The initial creation of the infrastructure needed to train and run AI models was largely funded by AI companies themselves, including giants like Google, Meta, and others. Recently, however, money has increasingly come from bond investors and private lenders. Many large tech companies used to finance new infrastructure with corporate debt, which was presumably safe due to existing cash flows. Now, much of the debt financing comes from private credit markets.
“Private lending to AI has been at least $50 billion per quarter for the past three quarters. Even excluding the mega-deals from Meta and Vantage, they are already providing two to three times more than the public markets,” said Matthew Mish, Head of Credit Strategy at UBS.
Many of the new data centers are financed by commercial mortgage-backed securities tied not to a corporate entity but to the payments generated by the complexes. According to JPMorgan Chase, this month, the volume of CMBS for AI structures has already increased by 30% to $15.6 billion compared to the total for the whole of 2024.
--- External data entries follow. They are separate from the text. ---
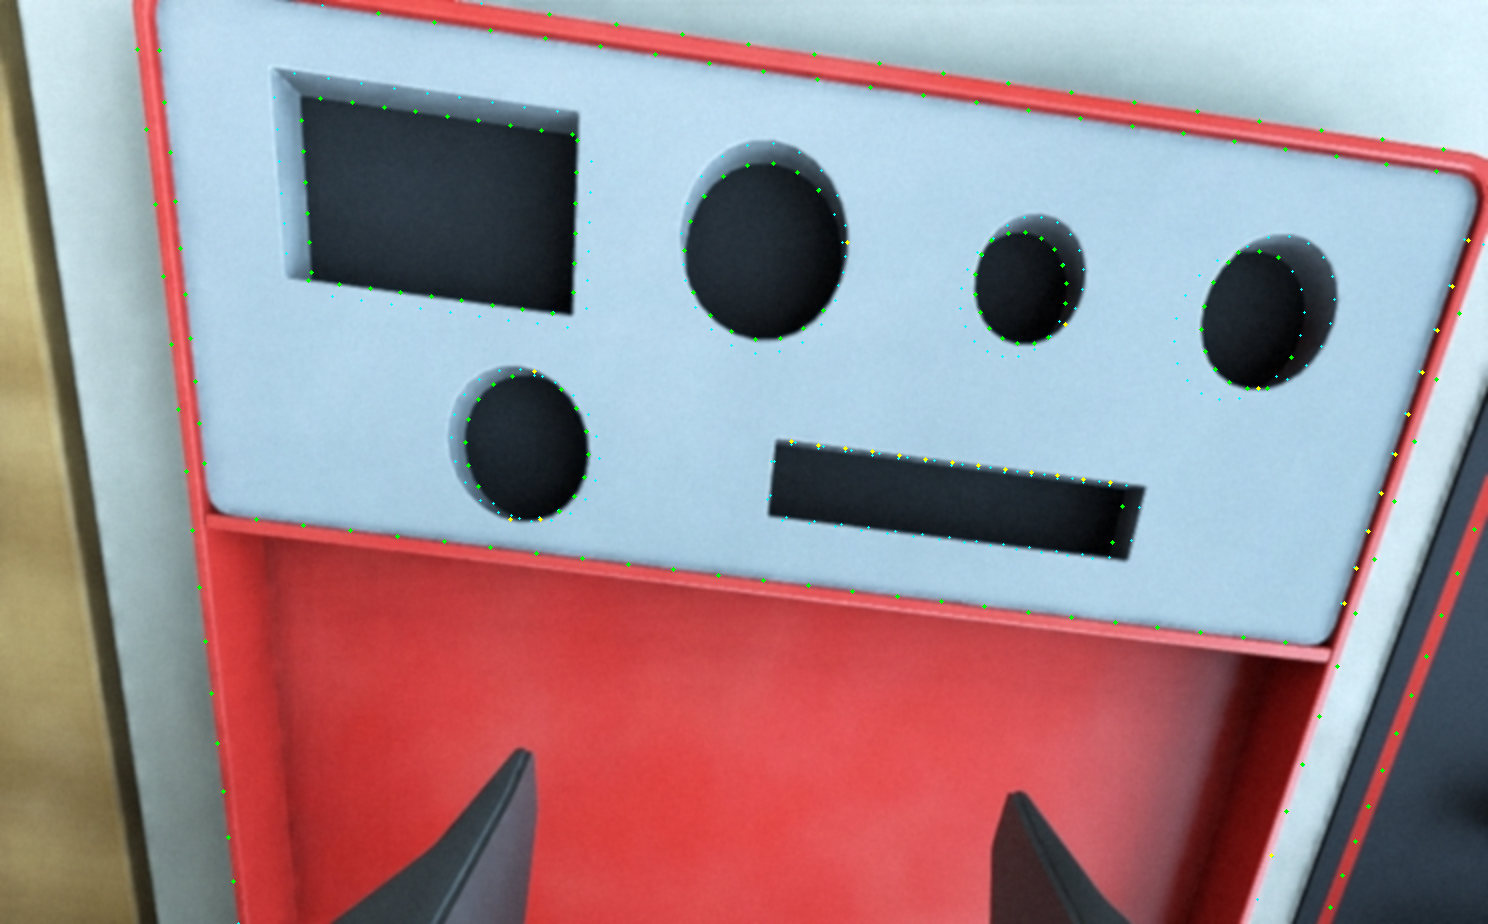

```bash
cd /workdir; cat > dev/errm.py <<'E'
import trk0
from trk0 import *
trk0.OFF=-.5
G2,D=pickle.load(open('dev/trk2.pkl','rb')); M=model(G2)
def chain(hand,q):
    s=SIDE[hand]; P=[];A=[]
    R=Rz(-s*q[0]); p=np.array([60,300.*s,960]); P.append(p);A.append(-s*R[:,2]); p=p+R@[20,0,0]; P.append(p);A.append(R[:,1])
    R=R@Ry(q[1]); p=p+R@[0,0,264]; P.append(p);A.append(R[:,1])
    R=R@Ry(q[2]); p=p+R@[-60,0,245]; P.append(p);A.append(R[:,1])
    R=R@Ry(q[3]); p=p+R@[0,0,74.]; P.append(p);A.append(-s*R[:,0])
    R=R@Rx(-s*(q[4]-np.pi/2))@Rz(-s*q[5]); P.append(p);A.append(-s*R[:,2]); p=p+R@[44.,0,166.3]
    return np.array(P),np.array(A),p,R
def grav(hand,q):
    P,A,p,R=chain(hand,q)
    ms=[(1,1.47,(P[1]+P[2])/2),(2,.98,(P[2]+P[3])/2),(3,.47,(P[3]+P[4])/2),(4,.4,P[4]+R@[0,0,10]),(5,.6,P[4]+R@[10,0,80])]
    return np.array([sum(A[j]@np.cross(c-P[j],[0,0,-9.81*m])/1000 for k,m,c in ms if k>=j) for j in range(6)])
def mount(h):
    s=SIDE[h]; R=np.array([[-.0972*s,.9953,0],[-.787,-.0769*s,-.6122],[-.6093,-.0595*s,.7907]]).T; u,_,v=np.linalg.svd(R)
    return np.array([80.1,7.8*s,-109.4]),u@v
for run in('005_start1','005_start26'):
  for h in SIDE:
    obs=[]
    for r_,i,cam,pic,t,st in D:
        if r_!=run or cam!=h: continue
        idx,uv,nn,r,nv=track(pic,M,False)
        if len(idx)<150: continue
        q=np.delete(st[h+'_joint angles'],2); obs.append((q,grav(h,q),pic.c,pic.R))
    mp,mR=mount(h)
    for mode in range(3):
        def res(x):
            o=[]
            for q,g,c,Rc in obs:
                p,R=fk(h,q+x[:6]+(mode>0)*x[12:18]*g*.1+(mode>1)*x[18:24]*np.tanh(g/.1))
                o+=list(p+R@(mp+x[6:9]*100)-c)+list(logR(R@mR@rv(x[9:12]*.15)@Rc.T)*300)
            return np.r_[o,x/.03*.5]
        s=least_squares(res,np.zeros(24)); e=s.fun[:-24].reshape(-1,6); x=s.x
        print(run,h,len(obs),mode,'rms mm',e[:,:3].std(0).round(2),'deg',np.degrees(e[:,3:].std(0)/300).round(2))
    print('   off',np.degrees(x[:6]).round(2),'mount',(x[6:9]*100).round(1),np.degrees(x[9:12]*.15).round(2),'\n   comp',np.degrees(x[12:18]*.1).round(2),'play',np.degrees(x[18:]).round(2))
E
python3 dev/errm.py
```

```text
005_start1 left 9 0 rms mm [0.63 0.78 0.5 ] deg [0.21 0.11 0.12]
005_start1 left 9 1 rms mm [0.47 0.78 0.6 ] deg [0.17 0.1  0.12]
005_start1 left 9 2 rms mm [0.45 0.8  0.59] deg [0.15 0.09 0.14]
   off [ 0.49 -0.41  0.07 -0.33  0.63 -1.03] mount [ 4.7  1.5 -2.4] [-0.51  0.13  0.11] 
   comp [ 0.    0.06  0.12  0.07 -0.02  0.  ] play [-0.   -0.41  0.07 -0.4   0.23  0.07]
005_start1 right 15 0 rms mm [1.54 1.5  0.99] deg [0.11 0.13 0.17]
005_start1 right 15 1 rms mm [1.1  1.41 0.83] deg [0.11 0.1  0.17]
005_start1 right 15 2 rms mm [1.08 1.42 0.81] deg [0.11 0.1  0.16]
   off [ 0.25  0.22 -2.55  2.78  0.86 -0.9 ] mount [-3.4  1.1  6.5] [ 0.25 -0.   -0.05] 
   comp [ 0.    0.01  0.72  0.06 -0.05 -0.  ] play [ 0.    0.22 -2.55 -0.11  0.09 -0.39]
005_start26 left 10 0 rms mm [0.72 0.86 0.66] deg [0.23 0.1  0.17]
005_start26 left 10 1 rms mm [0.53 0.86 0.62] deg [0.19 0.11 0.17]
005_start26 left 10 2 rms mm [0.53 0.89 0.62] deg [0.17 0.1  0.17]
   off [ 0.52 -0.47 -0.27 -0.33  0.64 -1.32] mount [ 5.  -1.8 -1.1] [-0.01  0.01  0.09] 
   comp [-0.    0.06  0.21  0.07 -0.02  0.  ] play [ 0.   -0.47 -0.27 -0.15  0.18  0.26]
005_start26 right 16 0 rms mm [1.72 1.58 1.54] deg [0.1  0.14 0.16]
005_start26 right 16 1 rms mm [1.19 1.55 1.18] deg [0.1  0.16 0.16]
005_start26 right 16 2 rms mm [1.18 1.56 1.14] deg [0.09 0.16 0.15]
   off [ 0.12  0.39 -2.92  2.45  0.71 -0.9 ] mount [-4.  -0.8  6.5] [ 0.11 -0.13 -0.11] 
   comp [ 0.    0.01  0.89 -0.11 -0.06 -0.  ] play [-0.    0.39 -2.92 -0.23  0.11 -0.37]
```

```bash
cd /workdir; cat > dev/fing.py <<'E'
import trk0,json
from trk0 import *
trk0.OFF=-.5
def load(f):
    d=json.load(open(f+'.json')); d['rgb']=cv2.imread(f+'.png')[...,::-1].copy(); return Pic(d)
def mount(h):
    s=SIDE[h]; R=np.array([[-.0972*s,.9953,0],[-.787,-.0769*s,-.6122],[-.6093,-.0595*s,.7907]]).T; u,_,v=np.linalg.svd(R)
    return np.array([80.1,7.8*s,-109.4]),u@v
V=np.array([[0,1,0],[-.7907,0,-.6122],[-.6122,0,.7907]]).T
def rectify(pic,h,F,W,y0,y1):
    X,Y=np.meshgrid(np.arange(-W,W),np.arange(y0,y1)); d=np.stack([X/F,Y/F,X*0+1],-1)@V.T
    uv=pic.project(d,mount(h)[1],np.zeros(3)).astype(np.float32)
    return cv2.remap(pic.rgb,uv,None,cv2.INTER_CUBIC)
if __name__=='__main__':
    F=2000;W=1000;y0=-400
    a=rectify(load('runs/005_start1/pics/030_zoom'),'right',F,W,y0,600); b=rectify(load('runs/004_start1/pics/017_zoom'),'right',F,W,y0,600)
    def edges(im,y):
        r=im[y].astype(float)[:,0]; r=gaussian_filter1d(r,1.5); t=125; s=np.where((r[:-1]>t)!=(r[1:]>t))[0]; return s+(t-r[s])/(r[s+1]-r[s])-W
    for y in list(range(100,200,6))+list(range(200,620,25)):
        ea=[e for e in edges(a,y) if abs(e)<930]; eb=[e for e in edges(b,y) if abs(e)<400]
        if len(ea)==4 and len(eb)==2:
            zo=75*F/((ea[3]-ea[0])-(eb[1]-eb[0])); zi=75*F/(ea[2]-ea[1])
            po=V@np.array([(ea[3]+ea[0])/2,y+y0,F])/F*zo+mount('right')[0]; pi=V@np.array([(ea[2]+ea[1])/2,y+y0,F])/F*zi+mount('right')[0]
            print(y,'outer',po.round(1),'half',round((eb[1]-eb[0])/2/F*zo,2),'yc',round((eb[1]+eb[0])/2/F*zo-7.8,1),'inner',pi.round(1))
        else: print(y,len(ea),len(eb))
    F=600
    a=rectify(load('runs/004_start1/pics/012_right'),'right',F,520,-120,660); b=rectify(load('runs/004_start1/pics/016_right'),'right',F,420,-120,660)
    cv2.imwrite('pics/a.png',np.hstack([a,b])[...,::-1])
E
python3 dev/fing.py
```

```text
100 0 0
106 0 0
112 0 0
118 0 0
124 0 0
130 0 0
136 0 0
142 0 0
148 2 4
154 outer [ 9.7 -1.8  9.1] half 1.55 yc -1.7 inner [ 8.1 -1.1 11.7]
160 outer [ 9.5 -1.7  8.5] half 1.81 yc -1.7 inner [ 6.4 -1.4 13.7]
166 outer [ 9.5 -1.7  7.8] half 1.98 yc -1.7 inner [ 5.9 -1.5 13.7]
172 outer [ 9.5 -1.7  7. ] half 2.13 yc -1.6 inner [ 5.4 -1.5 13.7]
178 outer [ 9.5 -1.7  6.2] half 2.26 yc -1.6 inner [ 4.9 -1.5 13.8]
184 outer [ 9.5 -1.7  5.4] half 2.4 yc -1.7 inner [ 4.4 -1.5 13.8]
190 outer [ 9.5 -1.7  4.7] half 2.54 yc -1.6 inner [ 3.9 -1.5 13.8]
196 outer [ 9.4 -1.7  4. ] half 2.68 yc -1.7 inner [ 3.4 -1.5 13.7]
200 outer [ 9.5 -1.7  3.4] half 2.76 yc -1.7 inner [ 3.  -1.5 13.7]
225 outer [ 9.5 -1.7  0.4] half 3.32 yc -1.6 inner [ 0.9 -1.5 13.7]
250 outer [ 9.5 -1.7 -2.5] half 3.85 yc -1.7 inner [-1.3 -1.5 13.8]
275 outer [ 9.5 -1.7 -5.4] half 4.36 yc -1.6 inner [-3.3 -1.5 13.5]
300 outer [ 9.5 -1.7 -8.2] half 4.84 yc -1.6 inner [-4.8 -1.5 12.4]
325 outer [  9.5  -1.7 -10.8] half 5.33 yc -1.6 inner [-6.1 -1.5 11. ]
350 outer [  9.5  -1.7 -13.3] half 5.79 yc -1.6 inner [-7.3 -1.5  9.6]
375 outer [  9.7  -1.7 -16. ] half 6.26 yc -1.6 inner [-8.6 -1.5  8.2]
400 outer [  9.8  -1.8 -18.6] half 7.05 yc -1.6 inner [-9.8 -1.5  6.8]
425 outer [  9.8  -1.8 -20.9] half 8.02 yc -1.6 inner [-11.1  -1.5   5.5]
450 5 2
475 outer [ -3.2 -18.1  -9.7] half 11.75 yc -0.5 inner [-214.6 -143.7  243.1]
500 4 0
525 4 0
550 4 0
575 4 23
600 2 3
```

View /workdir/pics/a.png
On August 8, Daniel Soreed and his colleagues at Citigroup published a report on the specific risks to utilities that have increased borrowing to build the electrical infrastructure needed to power energy-intensive data centers. They and other analysts share a common concern about the huge costs now until AI projects demonstrate their ability to generate revenue in the long term.
“Data center deals are 20- to 30-year financing for a technology that we don’t even know what it will look like in five years. We’re conservatively estimating cash flows going forward because we don’t know what they’re going to look like, there’s no historical basis for that,” says Ruth Yang, global head of private market analytics at S&P Global Ratings.
UBS Group notes that the stress has begun to manifest itself in the growth of in-kind loans to technology-oriented private lenders. According to UBS, in the second quarter, income from this in credit companies reached the highest level since 2020 and reached 6%.
However, cash investments are unlikely to stop anytime soon: credit companies are constantly raising capital and it has to go somewhere, and now they see hyper-scalable companies that deal with AI as a long-term infrastructure asset.